In the "Wafthrudnis-mal," Woden, disguised as a mortal under the name of Ganger, visits the giant Wafthrudni (Web-strong) to find out what he knows of sacred lore. The disputants agreed that the one who failed to answer any question put to him by the other should forfeit his life. After a time, the pretended Ganger asks the giant, "What did Woden whisper into Balder's ear ere he was borne on the pyre?" when Wafthrudni has to confess himself vanquished.[2] One is reminded of the song-duel between the defeated Joukahainen and the storm-begotten Wäinämöinen in the third rune of the Kalevala.

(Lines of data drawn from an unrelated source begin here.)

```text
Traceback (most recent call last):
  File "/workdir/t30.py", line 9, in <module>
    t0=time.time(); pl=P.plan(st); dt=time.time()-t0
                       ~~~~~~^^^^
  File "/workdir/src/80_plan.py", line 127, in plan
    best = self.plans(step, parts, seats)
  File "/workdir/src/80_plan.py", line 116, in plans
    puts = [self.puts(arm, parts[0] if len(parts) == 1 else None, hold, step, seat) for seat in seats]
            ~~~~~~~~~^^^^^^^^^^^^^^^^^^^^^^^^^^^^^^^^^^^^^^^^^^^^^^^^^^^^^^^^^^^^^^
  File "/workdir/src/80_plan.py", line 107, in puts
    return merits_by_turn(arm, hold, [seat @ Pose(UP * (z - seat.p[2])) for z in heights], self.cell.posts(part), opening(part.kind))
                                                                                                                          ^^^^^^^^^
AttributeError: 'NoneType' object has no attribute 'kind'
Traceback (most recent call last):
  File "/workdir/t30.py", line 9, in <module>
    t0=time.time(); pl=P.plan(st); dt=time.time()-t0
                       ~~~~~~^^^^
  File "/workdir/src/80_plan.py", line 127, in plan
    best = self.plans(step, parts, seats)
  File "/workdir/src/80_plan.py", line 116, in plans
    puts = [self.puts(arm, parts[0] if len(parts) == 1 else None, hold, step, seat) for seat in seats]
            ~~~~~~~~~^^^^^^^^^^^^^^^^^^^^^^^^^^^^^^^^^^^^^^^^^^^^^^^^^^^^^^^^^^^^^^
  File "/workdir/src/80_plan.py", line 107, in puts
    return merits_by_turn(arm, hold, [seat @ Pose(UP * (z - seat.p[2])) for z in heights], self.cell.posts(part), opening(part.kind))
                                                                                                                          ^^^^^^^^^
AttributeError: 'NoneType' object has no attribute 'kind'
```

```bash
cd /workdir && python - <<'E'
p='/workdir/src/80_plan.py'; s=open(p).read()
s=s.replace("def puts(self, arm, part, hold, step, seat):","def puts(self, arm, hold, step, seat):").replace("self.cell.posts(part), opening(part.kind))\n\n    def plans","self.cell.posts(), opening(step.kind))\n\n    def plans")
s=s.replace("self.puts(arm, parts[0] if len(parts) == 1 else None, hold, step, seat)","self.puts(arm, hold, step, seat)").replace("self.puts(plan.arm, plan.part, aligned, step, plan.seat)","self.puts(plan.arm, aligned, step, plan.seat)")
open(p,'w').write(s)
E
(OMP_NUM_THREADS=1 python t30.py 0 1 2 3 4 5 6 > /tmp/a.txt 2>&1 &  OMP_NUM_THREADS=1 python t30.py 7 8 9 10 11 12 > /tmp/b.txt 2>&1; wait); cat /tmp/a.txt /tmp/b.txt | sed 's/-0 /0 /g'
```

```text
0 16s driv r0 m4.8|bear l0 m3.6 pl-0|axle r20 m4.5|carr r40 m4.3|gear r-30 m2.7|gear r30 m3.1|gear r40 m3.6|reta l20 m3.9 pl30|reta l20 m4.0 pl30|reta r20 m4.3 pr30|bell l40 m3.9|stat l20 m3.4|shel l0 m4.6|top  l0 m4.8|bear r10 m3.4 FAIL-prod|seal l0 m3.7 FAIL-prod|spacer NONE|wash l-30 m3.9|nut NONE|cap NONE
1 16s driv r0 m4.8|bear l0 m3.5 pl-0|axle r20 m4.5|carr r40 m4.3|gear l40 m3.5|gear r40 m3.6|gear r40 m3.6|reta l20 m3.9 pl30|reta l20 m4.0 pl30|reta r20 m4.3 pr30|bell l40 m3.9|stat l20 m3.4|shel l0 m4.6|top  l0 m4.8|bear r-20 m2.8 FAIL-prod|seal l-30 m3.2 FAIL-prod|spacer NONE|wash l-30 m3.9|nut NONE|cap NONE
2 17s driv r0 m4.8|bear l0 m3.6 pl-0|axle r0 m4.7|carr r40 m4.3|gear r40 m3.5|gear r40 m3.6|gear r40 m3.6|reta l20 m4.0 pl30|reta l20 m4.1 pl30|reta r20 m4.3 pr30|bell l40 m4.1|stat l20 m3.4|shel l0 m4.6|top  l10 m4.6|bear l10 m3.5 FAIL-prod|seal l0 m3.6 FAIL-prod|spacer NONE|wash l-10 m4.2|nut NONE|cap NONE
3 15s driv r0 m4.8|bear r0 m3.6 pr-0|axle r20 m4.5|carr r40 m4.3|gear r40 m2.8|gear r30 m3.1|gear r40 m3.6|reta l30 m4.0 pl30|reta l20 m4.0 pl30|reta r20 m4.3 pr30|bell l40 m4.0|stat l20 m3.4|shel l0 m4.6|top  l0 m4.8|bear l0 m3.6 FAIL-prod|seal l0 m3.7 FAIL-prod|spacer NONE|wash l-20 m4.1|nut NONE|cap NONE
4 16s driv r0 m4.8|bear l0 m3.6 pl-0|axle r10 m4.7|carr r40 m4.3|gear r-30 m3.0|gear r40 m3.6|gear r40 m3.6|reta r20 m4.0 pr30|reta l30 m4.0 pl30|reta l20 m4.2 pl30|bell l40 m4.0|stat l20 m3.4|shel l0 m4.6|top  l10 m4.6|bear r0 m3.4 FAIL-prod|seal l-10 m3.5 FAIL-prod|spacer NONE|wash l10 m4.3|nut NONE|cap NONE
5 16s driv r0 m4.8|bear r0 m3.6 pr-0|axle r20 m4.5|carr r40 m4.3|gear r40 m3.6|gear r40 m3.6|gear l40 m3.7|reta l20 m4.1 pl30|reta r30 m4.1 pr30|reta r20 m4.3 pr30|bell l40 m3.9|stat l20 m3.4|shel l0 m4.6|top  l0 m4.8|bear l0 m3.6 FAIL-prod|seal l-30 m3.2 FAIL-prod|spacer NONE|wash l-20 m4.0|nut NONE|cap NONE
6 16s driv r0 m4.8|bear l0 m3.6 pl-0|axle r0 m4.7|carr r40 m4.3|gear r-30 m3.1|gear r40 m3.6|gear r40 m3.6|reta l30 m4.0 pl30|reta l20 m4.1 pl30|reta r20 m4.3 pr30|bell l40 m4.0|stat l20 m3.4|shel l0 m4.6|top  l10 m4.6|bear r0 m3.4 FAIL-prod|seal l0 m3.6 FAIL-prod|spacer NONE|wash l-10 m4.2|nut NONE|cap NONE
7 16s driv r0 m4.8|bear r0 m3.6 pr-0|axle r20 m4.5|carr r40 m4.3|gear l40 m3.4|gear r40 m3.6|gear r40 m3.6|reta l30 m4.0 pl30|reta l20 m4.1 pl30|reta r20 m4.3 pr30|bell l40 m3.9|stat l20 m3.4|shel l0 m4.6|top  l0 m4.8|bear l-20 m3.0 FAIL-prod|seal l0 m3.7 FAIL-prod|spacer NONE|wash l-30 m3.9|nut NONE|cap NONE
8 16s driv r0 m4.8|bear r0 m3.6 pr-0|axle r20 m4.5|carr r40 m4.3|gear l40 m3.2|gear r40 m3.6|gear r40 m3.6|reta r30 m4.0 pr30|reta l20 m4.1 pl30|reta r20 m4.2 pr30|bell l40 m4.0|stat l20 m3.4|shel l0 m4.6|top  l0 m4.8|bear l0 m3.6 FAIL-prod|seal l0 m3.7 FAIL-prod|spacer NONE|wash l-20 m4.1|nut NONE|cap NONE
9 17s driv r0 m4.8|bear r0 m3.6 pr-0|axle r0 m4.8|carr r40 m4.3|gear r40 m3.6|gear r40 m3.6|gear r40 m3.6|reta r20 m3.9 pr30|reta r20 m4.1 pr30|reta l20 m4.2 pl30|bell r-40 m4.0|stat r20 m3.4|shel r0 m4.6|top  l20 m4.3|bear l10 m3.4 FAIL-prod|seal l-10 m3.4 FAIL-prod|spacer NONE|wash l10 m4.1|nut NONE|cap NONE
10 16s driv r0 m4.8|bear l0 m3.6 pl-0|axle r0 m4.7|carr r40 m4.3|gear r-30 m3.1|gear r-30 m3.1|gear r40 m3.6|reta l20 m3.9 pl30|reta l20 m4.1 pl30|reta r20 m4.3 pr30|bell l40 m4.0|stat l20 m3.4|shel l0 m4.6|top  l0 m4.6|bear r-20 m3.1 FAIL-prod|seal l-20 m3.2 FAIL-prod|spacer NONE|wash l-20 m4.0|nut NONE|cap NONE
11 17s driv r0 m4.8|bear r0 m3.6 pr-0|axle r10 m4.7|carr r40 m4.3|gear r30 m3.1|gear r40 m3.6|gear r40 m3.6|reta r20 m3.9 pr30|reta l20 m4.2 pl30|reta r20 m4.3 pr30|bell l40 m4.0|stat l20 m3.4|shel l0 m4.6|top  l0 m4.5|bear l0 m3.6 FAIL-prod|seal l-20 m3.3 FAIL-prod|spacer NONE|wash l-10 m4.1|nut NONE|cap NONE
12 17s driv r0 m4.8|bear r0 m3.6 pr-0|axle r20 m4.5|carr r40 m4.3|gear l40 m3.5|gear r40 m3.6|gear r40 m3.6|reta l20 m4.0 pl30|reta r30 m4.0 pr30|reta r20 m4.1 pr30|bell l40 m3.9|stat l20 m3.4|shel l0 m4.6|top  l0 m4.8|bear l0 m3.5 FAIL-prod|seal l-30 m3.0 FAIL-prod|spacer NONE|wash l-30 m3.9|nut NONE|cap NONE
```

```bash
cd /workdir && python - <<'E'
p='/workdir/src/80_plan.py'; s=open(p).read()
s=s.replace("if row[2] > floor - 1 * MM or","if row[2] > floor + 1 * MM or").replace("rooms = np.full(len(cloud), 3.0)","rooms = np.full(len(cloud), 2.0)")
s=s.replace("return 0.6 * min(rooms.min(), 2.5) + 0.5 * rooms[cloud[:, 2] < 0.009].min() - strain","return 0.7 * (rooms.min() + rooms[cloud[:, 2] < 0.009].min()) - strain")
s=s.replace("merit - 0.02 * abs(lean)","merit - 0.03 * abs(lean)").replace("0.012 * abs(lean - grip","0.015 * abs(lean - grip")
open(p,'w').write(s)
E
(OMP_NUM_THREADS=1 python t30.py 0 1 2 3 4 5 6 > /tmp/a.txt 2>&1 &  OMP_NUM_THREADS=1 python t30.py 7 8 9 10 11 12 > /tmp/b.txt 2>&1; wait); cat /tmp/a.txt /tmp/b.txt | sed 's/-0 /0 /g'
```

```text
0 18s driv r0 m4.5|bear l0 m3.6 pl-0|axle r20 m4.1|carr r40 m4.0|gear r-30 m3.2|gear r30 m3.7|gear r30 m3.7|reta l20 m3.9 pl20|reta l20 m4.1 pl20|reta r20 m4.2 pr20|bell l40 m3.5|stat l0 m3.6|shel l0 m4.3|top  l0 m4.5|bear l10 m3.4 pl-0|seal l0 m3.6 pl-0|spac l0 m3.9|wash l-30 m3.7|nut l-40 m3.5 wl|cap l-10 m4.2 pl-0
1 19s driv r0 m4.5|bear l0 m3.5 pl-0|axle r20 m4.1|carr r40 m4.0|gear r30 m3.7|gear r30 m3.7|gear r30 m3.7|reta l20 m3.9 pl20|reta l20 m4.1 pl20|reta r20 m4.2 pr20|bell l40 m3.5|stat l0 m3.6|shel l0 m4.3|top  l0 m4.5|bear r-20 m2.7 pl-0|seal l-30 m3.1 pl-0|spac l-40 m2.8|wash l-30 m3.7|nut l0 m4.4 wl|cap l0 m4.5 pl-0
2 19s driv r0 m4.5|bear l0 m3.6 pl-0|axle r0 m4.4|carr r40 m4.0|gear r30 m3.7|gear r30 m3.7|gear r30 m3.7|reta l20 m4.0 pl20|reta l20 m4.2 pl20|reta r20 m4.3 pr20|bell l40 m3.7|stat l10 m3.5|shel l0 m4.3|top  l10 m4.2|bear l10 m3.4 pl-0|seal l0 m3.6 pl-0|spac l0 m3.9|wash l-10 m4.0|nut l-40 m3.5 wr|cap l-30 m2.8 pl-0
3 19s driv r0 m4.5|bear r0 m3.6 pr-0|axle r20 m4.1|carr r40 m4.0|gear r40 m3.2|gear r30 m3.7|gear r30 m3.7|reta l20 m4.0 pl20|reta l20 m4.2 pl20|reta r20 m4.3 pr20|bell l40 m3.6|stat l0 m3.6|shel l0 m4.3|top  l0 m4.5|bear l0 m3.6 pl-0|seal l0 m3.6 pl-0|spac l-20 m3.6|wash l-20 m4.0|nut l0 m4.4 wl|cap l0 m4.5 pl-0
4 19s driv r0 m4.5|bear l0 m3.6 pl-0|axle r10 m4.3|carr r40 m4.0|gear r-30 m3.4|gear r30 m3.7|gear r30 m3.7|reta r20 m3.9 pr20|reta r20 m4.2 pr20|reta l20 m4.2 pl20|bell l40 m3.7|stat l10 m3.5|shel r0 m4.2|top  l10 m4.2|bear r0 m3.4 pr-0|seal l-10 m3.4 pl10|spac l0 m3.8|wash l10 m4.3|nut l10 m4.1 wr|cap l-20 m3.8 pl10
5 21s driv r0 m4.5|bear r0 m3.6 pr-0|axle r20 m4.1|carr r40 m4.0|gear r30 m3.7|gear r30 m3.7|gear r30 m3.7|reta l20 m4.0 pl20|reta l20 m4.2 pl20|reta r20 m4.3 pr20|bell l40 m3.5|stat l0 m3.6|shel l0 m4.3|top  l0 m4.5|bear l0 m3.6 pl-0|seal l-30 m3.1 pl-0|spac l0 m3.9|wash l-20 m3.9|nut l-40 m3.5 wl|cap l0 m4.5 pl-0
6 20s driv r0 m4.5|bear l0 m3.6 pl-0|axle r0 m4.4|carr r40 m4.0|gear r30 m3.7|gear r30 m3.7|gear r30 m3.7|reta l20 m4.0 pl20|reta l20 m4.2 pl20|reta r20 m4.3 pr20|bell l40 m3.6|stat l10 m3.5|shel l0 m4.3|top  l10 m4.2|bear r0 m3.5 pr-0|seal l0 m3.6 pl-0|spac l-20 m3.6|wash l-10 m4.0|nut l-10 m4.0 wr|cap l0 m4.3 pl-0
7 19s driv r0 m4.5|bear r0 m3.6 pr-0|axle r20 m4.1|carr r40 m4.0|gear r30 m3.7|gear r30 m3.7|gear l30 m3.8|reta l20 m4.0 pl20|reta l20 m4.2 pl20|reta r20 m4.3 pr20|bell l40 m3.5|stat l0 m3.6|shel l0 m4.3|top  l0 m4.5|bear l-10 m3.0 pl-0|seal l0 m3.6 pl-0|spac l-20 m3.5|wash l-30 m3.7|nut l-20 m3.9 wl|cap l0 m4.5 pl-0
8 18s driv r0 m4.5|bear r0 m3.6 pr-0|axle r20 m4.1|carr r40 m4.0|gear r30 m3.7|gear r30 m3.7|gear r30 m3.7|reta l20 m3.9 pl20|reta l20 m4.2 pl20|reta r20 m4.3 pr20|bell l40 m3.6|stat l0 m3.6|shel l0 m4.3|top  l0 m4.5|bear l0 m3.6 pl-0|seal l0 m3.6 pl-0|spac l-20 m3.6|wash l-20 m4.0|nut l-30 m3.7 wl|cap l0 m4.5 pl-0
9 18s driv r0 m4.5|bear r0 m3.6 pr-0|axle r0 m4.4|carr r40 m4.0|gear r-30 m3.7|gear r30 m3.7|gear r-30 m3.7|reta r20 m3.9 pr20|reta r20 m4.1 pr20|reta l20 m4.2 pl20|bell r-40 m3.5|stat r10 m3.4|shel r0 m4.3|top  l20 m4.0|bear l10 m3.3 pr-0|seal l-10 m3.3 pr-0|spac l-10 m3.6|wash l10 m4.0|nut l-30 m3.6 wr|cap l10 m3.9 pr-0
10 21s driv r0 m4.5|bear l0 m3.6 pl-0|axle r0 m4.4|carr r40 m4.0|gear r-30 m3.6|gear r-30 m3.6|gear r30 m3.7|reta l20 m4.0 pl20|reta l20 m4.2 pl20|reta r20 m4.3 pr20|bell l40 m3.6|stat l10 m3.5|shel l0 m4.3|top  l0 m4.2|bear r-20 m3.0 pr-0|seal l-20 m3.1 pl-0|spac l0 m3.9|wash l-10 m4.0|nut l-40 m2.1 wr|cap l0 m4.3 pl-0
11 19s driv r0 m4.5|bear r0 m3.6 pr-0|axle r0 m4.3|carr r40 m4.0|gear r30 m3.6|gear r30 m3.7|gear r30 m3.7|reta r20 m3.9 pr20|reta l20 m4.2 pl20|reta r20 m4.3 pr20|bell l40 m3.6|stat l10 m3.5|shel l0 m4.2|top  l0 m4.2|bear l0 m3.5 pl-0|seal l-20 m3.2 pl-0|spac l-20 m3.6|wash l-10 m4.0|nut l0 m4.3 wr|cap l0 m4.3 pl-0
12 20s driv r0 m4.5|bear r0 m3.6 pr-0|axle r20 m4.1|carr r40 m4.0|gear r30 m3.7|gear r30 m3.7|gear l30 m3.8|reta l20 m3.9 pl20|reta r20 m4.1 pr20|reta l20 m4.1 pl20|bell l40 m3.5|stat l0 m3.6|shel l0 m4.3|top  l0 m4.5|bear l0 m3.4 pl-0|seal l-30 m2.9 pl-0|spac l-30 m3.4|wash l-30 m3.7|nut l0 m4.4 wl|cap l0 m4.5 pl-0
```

We may leave such references, for whatever they may be worth, as clues to the origin of Rumpelstiltskin; and, reluctantly avoiding digressions on topics suggested by subordinate incidents of the story, as, e.g., the origin of spinning, often ascribed to denizens of the forest and the under- world, deal with its philosophy as indicated by the central idea of all its variants, the nucleus round which the incidents have gathered. This, put into fewest words, is the notion that the name of any being, whether human or superhuman, is an integral part of that being; and that, to know it, puts its owner, whether he be deity, ghost, or man, in the power of another, often involving destruction to the named. It is a part of that general confusion between names and things which is a universal feature of barbaric modes of thought, an ever-present note of uncultured intelligence; a confusion which attributes the qualities of living things to things not living, and which lies at the root of all fetishism, and idolatry; of all witchcraft, shamanism, and other instruments, which were as keys to the invisible kingdom of the feared and dreaded. Such enlarged reference would, however, occupy a volume,[3] and it must suffice for our present purpose to deal, and even that very

  1. C. P. B i. 81; Thorpe's Northern Mythol. i. 8, note. Ib. i. 96, note.
  2. C. P. B. i. 69, and cf . "King Heidrek's Riddles," p. 92.
  3. An admirable summary is given by Dr. Tylor in the chapter on "Images and Names," in his Early History of Mankind.